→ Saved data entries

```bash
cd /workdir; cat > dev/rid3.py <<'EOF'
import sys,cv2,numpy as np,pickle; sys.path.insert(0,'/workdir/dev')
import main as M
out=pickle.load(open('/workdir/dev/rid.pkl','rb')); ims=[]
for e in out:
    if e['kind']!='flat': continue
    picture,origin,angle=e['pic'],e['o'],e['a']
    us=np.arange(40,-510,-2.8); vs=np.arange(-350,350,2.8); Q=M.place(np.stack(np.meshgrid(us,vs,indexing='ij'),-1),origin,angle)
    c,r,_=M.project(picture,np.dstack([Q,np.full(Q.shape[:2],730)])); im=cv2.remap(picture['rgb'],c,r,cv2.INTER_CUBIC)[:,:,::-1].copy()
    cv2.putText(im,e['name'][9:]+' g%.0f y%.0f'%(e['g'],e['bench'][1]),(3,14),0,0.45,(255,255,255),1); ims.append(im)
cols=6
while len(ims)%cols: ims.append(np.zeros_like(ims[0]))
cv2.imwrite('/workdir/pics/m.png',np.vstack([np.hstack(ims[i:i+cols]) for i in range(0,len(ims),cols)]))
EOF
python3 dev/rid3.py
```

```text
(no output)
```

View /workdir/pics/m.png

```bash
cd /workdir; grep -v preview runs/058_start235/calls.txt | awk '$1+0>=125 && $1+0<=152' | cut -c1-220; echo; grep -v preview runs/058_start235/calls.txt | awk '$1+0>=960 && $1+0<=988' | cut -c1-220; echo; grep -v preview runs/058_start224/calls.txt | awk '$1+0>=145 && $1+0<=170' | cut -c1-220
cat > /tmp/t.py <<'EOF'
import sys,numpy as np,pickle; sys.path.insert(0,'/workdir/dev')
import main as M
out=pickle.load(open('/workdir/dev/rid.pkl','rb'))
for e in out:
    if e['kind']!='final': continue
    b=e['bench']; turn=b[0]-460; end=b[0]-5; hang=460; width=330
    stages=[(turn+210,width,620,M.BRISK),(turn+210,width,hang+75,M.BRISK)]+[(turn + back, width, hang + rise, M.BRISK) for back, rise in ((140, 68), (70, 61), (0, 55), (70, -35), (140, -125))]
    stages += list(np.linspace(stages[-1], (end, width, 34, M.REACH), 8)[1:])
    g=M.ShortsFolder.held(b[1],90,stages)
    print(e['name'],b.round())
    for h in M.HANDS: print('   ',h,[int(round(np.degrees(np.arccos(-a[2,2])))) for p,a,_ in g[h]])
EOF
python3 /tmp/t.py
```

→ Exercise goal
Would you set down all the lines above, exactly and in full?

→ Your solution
```bash
cd /workdir; cat > dev/rid3.py <<'EOF'
import sys,cv2,numpy as np,pickle; sys.path.insert(0,'/workdir/dev')
import main as M
out=pickle.load(open('/workdir/dev/rid.pkl','rb')); ims=[]
for e in out:
    if e['kind']!='flat': continue
    picture,origin,angle=e['pic'],e['o'],e['a']
    us=np.arange(40,-510,-2.8); vs=np.arange(-350,350,2.8); Q=M.place(np.stack(np.meshgrid(us,vs,indexing='ij'),-1),origin,angle)
    c,r,_=M.project(picture,np.dstack([Q,np.full(Q.shape[:2],730)])); im=cv2.remap(picture['rgb'],c,r,cv2.INTER_CUBIC)[:,:,::-1].copy()
    cv2.putText(im,e['name'][9:]+' g%.0f y%.0f'%(e['g'],e['bench'][1]),(3,14),0,0.45,(255,255,255),1); ims.append(im)
cols=6
while len(ims)%cols: ims.append(np.zeros_like(ims[0]))
cv2.imwrite('/workdir/pics/m.png',np.vstack([np.hstack(ims[i:i+cols]) for i in range(0,len(ims),cols)]))
EOF
python3 dev/rid3.py
```

```text
(no output)
```

View /workdir/pics/m.png

```bash
cd /workdir; grep -v preview runs/058_start235/calls.txt | awk '$1+0>=125 && $1+0<=152' | cut -c1-220; echo; grep -v preview runs/058_start235/calls.txt | awk '$1+0>=960 && $1+0<=988' | cut -c1-220; echo; grep -v preview runs/058_start224/calls.txt | awk '$1+0>=145 && $1+0<=170' | cut -c1-220
cat > /tmp/t.py <<'EOF'
import sys,numpy as np,pickle; sys.path.insert(0,'/workdir/dev')
import main as M
out=pickle.load(open('/workdir/dev/rid.pkl','rb'))
for e in out:
    if e['kind']!='final': continue
    b=e['bench']; turn=b[0]-460; end=b[0]-5; hang=460; width=330
    stages=[(turn+210,width,620,M.BRISK),(turn+210,width,hang+75,M.BRISK)]+[(turn + back, width, hang + rise, M.BRISK) for back, rise in ((140, 68), (70, 61), (0, 55), (70, -35), (140, -125))]
    stages += list(np.linspace(stages[-1], (end, width, 34, M.REACH), 8)[1:])
    g=M.ShortsFolder.held(b[1],90,stages)
    print(e['name'],b.round())
    for h in M.HANDS: print('   ',h,[int(round(np.degrees(np.arccos(-a[2,2])))) for p,a,_ in g[h]])
EOF
python3 /tmp/t.py
```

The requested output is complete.